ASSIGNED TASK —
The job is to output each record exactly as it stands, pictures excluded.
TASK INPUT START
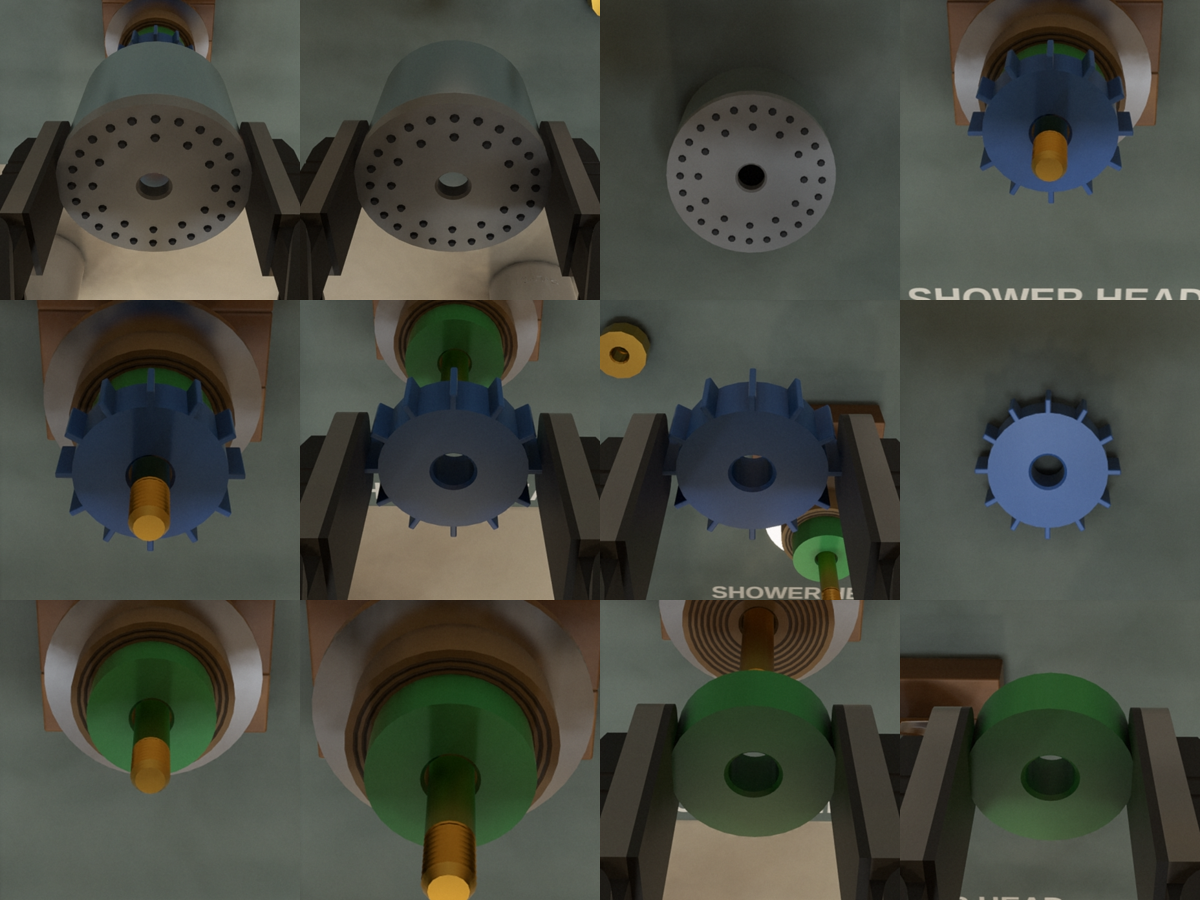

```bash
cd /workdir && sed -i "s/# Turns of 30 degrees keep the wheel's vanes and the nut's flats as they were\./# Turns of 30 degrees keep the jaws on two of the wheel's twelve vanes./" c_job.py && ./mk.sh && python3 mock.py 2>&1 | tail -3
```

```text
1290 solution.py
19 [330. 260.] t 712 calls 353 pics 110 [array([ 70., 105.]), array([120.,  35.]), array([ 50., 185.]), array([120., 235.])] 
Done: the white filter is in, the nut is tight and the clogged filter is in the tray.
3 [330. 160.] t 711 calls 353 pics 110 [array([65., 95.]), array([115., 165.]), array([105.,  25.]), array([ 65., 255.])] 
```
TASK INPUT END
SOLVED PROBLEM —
```bash
cd /workdir && sed -i "s/# Turns of 30 degrees keep the wheel's vanes and the nut's flats as they were\./# Turns of 30 degrees keep the jaws on two of the wheel's twelve vanes./" c_job.py && ./mk.sh && python3 mock.py 2>&1 | tail -3
```

```text
1290 solution.py
19 [330. 260.] t 712 calls 353 pics 110 [array([ 70., 105.]), array([120.,  35.]), array([ 50., 185.]), array([120., 235.])] 
Done: the white filter is in, the nut is tight and the clogged filter is in the tray.
3 [330. 160.] t 711 calls 353 pics 110 [array([65., 95.]), array([115., 165.]), array([105.,  25.]), array([ 65., 255.])] 
```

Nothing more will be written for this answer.